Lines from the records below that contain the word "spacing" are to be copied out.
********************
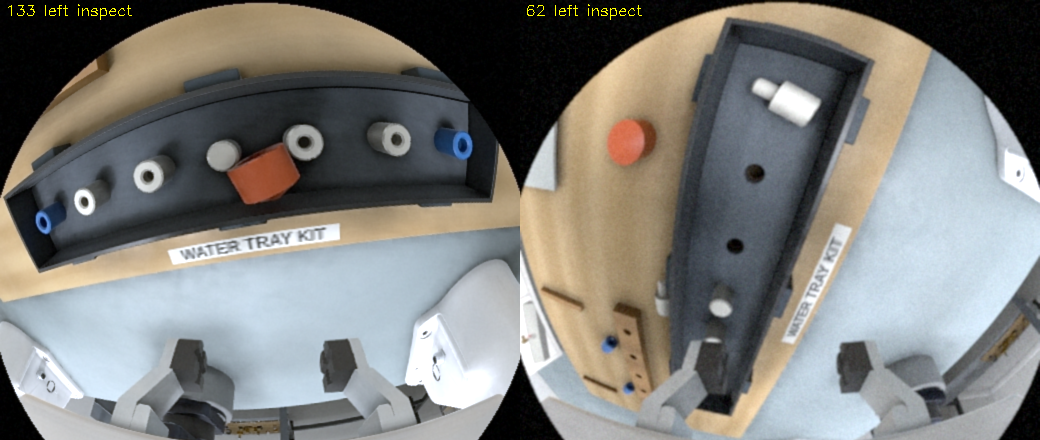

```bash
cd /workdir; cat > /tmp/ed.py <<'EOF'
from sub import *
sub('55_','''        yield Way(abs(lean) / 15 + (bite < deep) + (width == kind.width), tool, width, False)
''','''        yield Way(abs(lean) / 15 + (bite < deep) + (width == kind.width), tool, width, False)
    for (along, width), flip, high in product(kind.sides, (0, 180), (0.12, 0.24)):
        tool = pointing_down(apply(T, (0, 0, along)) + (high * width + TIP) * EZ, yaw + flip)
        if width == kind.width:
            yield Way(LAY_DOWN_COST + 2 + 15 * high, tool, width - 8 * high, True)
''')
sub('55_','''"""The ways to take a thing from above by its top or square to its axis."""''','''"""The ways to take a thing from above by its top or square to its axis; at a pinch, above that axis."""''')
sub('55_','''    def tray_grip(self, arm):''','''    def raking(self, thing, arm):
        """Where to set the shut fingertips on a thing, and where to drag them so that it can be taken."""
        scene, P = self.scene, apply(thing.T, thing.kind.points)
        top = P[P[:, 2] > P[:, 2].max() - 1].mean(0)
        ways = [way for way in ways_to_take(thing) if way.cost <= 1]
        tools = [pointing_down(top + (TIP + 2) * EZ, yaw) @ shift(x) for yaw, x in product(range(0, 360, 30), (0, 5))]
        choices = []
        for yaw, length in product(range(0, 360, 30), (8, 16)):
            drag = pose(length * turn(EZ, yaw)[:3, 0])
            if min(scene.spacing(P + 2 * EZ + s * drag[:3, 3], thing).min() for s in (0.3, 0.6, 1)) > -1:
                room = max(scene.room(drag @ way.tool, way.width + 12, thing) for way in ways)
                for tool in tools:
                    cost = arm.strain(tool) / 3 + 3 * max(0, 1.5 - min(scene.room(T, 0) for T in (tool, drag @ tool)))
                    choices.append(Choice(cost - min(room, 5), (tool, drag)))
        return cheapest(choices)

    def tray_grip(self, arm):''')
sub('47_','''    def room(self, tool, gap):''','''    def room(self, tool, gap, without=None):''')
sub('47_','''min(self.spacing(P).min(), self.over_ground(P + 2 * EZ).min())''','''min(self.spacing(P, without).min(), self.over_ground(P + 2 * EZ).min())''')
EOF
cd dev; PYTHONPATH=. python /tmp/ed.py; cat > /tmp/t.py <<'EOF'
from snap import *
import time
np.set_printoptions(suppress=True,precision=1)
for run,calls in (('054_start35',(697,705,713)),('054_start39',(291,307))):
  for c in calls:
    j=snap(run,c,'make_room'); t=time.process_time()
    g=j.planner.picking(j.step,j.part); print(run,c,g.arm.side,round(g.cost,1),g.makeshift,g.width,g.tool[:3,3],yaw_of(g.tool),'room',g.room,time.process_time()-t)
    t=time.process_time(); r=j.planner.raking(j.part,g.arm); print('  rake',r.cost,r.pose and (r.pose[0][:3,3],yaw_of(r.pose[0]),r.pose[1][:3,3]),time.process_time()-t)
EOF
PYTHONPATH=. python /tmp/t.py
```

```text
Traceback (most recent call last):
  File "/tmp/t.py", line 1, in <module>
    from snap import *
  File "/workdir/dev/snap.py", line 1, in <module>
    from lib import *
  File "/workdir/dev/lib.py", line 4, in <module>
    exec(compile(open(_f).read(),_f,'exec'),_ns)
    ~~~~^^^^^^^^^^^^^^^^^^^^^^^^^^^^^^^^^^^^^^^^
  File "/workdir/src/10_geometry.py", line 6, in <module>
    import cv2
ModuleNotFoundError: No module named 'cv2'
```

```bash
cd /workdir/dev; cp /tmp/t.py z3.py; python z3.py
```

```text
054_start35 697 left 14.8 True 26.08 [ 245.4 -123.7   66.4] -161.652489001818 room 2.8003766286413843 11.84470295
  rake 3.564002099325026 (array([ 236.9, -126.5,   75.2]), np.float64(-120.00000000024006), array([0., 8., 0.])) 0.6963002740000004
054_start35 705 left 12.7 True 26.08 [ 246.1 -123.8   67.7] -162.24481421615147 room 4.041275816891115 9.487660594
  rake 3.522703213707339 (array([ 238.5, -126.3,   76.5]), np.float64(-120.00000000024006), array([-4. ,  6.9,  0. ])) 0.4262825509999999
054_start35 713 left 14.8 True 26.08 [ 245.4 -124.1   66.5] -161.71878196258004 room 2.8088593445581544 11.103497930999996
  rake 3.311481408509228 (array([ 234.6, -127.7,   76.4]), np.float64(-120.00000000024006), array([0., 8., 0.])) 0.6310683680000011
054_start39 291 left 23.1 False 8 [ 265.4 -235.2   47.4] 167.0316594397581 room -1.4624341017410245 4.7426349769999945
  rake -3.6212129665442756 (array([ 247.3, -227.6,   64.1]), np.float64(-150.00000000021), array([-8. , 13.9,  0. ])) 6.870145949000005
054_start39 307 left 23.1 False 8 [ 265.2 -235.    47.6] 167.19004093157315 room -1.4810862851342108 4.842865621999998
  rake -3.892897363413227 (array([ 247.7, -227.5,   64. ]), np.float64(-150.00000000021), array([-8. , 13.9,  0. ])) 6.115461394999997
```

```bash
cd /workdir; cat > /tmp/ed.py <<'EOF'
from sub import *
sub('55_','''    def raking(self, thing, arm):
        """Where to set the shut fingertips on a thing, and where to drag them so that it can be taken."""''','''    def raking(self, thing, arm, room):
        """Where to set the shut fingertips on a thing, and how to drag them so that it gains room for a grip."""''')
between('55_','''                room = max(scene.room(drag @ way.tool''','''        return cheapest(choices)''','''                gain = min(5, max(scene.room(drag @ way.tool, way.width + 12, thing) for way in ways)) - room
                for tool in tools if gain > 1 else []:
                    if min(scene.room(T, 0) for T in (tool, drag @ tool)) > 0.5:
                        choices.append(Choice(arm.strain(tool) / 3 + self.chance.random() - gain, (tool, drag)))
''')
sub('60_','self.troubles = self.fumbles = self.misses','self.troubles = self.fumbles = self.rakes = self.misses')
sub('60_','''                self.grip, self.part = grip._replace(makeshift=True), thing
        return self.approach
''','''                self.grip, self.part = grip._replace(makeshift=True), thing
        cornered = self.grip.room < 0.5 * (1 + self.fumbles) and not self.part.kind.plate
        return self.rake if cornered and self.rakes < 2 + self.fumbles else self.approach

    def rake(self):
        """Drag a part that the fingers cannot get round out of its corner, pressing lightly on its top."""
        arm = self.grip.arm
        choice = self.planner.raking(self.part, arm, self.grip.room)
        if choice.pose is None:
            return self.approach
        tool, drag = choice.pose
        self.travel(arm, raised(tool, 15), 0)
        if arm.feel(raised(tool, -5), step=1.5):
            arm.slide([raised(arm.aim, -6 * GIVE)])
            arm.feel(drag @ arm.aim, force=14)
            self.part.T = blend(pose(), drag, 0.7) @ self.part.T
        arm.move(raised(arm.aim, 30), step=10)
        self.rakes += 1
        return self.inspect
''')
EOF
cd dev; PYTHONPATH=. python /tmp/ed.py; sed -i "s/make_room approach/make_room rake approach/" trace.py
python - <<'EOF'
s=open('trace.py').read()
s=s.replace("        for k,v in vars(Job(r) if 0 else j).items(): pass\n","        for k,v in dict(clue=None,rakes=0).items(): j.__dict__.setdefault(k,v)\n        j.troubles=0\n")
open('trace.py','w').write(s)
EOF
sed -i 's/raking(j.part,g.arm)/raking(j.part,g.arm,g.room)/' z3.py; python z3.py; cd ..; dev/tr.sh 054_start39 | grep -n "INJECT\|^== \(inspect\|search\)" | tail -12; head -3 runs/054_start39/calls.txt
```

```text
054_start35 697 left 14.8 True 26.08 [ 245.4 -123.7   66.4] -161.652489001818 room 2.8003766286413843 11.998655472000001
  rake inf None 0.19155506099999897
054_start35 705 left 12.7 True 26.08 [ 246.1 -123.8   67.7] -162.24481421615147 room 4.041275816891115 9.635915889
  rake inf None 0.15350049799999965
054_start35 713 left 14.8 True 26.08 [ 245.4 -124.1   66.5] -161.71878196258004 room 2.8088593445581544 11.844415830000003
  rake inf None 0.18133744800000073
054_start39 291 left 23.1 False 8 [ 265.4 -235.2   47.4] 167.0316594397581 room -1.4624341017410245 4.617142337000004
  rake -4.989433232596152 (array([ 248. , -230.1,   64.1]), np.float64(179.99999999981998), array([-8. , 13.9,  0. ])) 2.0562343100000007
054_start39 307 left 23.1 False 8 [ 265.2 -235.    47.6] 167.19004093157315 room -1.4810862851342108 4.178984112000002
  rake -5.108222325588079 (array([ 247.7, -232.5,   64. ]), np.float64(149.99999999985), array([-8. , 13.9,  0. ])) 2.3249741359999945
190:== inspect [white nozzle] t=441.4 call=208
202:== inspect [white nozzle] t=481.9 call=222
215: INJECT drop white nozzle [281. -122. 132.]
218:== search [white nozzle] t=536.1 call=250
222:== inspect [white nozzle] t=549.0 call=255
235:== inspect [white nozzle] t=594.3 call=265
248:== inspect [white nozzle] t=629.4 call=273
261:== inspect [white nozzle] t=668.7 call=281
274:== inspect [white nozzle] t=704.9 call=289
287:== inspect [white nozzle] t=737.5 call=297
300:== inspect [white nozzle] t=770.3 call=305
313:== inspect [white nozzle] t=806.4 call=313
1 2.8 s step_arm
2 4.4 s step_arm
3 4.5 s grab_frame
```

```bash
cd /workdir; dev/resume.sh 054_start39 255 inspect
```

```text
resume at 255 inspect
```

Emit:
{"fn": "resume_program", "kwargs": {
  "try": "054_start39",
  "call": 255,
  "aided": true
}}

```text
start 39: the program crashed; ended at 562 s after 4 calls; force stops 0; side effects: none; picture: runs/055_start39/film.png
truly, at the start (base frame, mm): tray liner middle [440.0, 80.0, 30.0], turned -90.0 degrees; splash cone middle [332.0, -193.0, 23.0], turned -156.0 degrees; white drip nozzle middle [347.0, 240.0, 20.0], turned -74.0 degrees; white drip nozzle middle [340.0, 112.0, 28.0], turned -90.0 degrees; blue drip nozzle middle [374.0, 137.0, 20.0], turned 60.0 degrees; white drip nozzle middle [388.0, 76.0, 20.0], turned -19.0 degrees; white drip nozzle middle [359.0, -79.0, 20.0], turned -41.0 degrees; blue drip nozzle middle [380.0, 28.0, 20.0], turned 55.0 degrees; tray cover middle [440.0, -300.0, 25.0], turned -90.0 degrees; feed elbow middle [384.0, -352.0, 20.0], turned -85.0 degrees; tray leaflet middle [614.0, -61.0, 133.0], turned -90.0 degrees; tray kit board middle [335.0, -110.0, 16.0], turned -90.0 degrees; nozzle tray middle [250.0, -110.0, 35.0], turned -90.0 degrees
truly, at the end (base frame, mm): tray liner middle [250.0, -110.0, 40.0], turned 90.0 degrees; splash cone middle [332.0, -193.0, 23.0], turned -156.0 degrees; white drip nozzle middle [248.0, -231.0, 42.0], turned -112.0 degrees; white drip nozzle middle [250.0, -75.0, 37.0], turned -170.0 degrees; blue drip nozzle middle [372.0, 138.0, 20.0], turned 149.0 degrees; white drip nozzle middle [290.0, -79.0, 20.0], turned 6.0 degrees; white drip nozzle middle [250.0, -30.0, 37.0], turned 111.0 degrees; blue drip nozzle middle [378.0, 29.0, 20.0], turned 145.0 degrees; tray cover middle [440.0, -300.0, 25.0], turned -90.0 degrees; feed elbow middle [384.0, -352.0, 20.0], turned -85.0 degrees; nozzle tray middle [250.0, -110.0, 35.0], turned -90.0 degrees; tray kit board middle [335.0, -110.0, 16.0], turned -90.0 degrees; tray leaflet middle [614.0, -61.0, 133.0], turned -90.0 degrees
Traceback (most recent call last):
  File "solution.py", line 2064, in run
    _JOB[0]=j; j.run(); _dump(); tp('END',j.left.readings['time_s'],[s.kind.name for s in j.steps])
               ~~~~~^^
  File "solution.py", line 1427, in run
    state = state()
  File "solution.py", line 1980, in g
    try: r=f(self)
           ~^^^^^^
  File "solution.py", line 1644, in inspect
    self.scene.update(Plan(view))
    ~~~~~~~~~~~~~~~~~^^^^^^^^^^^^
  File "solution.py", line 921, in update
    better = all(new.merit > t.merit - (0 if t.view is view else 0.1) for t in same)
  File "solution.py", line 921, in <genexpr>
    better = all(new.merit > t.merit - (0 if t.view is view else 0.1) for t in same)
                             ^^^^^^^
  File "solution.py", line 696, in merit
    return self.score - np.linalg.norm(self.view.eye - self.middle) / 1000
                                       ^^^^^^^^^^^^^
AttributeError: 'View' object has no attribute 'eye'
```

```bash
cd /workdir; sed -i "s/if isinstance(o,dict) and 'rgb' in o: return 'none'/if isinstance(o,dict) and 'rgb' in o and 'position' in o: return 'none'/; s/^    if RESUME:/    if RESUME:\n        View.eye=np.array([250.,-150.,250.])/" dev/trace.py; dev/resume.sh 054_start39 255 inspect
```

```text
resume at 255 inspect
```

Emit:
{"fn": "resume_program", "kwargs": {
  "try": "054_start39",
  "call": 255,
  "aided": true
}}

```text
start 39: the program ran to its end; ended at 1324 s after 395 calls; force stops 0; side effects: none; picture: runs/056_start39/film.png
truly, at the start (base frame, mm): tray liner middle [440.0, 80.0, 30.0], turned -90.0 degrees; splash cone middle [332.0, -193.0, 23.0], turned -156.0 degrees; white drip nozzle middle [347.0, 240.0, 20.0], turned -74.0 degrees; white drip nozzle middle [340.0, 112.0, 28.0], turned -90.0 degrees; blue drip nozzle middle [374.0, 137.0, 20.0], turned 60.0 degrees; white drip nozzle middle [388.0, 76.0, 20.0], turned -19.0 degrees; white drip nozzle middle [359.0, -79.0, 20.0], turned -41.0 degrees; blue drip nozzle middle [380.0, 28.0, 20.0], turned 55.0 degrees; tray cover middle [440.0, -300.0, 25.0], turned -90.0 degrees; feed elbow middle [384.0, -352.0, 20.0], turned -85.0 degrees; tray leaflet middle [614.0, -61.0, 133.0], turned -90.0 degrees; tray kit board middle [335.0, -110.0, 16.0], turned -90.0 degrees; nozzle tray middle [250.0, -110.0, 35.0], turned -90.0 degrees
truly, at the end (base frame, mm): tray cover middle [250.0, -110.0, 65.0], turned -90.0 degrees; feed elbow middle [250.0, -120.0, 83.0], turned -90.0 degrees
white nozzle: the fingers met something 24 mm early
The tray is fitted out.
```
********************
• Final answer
            if min(scene.spacing(P + 2 * EZ + s * drag[:3, 3], thing).min() for s in (0.3, 0.6, 1)) > -1:
sub('47_','''min(self.spacing(P).min(), self.over_ground(P + 2 * EZ).min())''','''min(self.spacing(P, without).min(), self.over_ground(P + 2 * EZ).min())''')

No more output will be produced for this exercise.